Wingdingdong · 16/01/2012 00:07

Whereabouts in London are you? There are enough London MNers here that somebody must be able to come up with some useful leads!

Re your stressed out working parents with toddler, they sound like ideal candidates for middle of the night emergencies. Seriously. They're the kind of people who will be totally used to dealing with childcare emergencies, they're used to handling stress and what's more, they've almost certainly got some useful contacts for daytime help...

There are a few London-based emergency childcare agencies too. Can't remember names offhand and haven't used myself but know plenty of people who have.

Definitely ask the mums with babies too. The prospect of looking after a toddler as well won't phase some of them - and it's got to be easier than looking after two babies. At least a 2.5yo can walk, talk and fetch and carry! You may need to think about things such as car seats though - make sure that whoever takes your DS can go wherever they have to go if it's not within easy walking distance.

Good luck.

Pastabee · 16/01/2012 08:33

I think your idea of asking a few friends is a good idea. They won't mind despite having babies. I'm looking after a friend's DD while she has DD2 at some point in the next few weeks!

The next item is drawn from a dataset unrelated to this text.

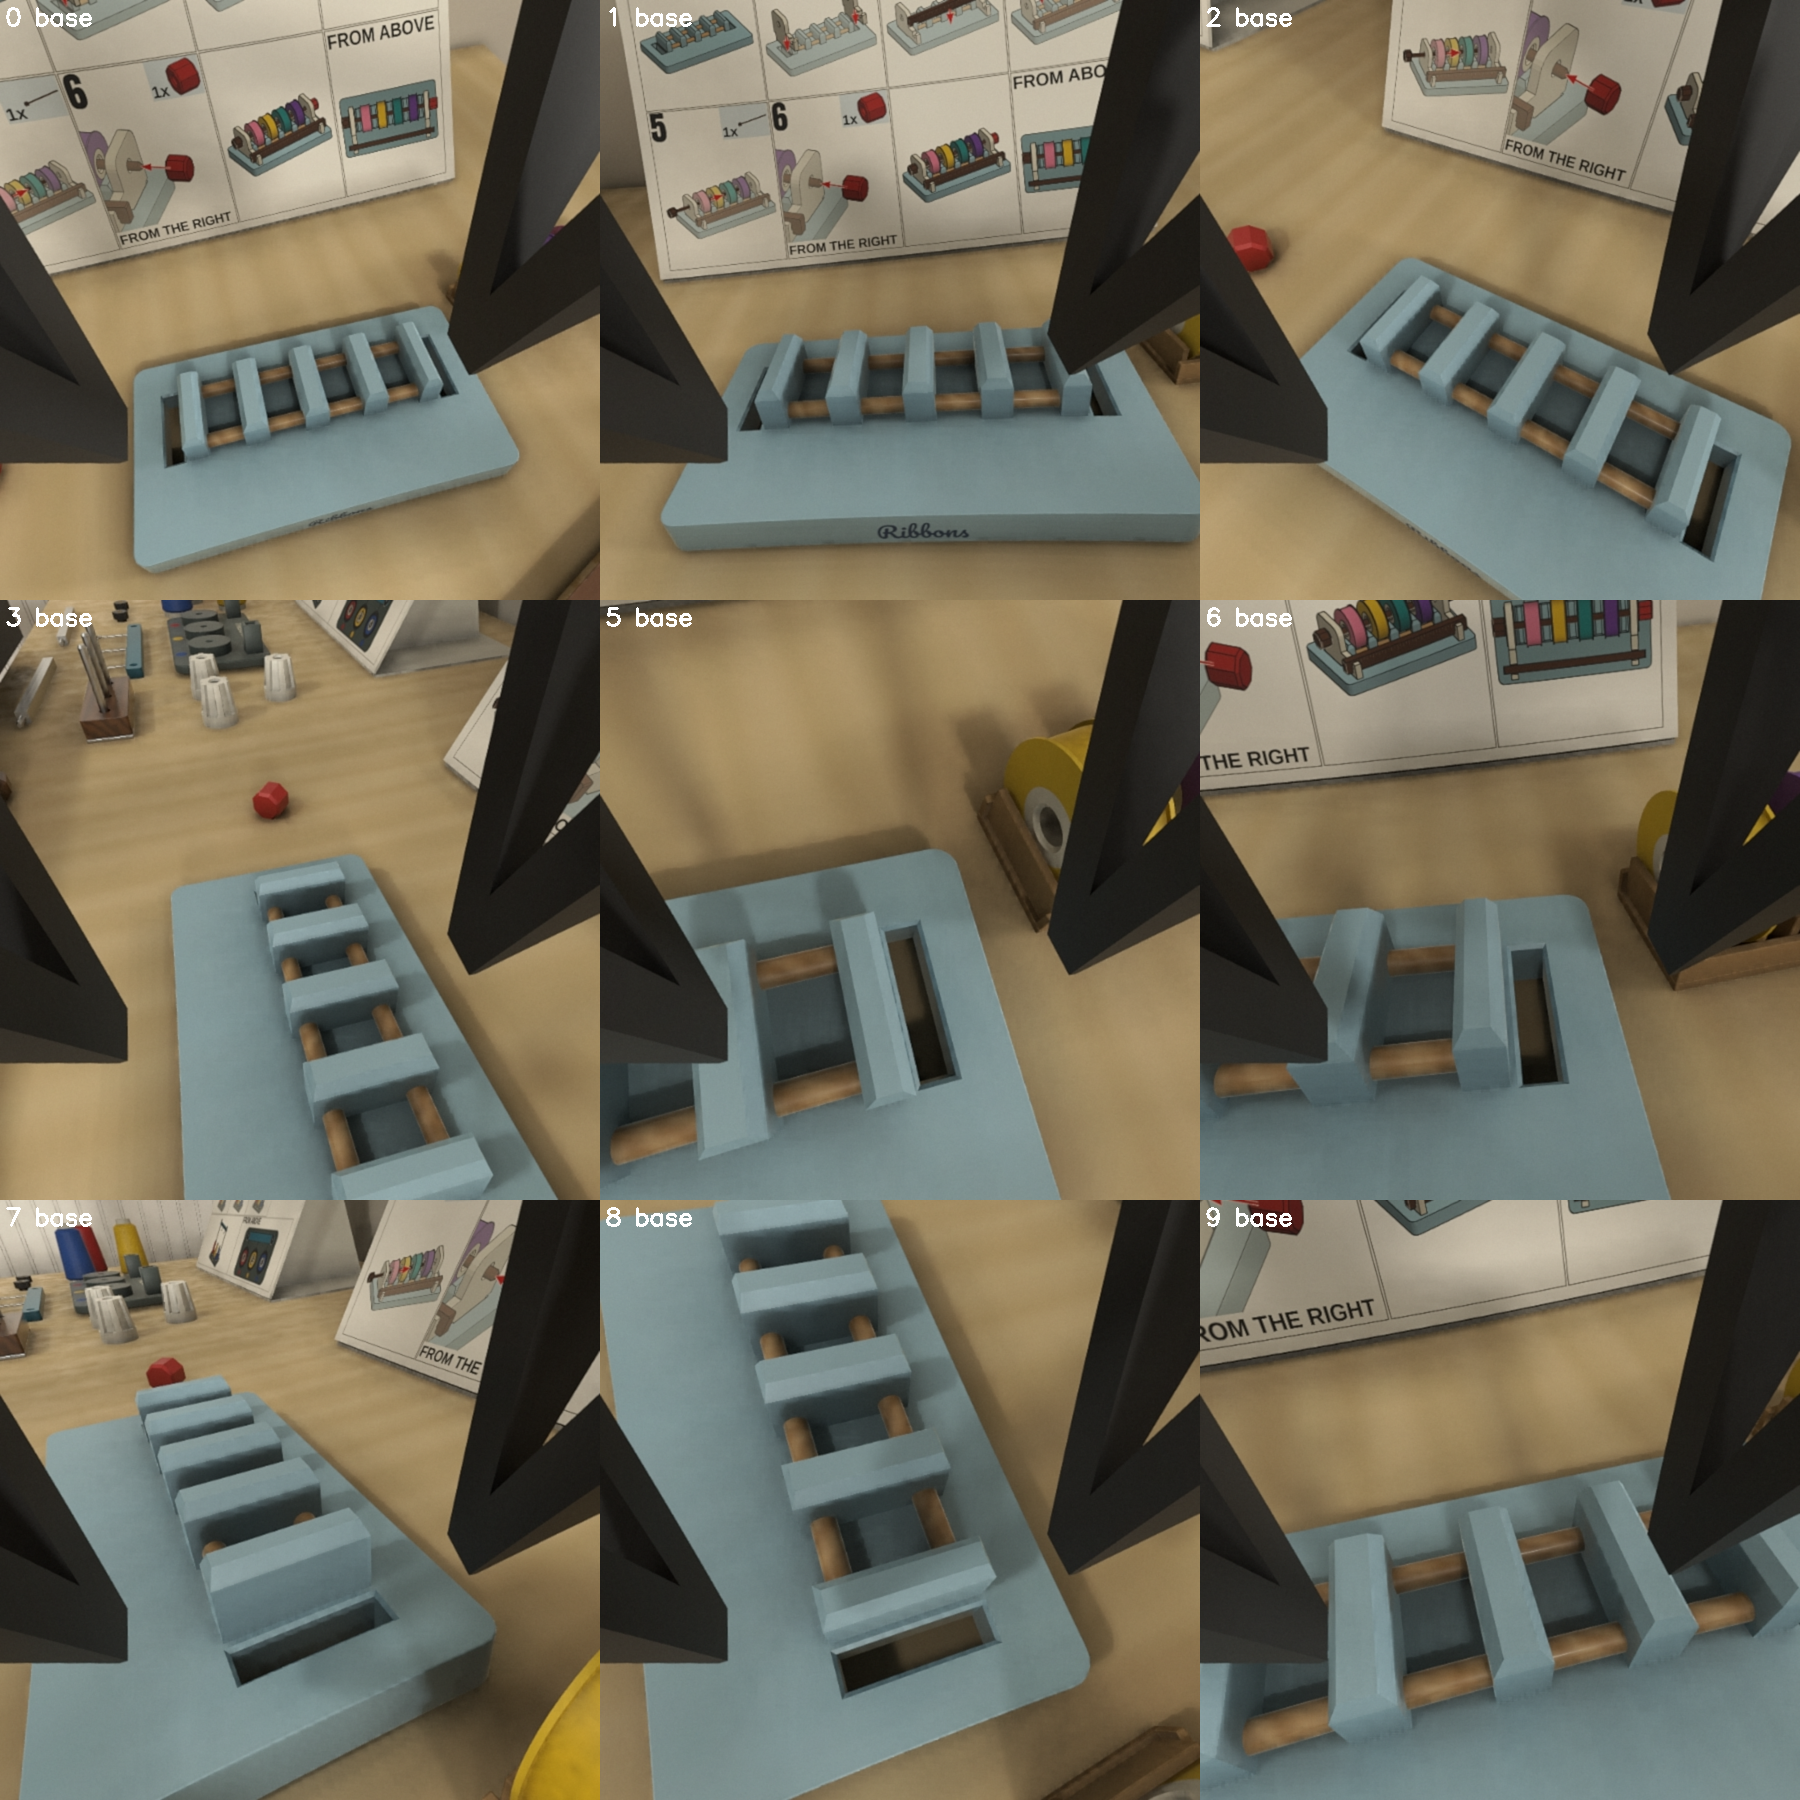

My DD is 8 weeks but this makes me the perfect candidate as I'm on maternity leave so can be there at any time. No risk of me working in another city that day or similar and I don't mind at all what time she calls.

I even have a little bag of her DD's things at mine ready for the big day so her mum doesn't have to think about that and we've had a little chat about what she wants to eat at mine and I've shown her where she will sleep etc.

I'm hoping she will enjoy the novelty but if she doesn't and gets upset and won't sleep DH and I will deal with it - it really doesn't matter as we were happy to help whatever that may end up looking like!

katykuns · 19/01/2012 22:42

There is also the bonus with the Mums with babies that they are probably not getting a full night's sleep anyway! hehe x

Ghoulwithadragontattoo · 20/01/2012 16:00

I was so worried about this when pregnant with DS. I asked my in laws (who were about 1.5 hours away) and they were really pleased to be involved. But I also ask my friend who had a 2 year old and a 6 month old to be back up and she was totally delighted to be asked too. She lived just a few minutes drive away and would have been a really good option if my in laws hadn't arrived in time. I think actually it really bonded her friendship as it meant that I wanted her to be involved in such an important event. I would actually be chuffed if someone asked me to help out.

Ghoulwithadragontattoo · 20/01/2012 16:02

our friendship not her. Also agree being on mat leave so at home in the day is a good thing.

FreckledLeopard · 20/01/2012 16:08

I'm in London and could help out (if nearby to you)!

jojomo · 20/01/2012 16:32

Hi, I was in a similar situation when ds2 was due last year. Ds1 was in nursery but there was no guarantee I would go into labour during the day and not at a weekend! I discussed it with dh and we decided the best way forward was to hire a doula so that dh would be free to take care of ds1 at whatever time/day it happened. We knew that meant him missing the birth which we were sad about but it was the best use of his skills if you see what I mean and I got to have a birth expert with me which was great! I also planned a homebirth hoping that dh and ds could be there but of course, things didn't quite go to plan and I actually had ds2 in hospital in nursery hours so dh was there after all which was a bonus. Having the doula was great in all sorts of ways but it certainly gave me peace of mind about who would look after ds1. Hope you find a solution.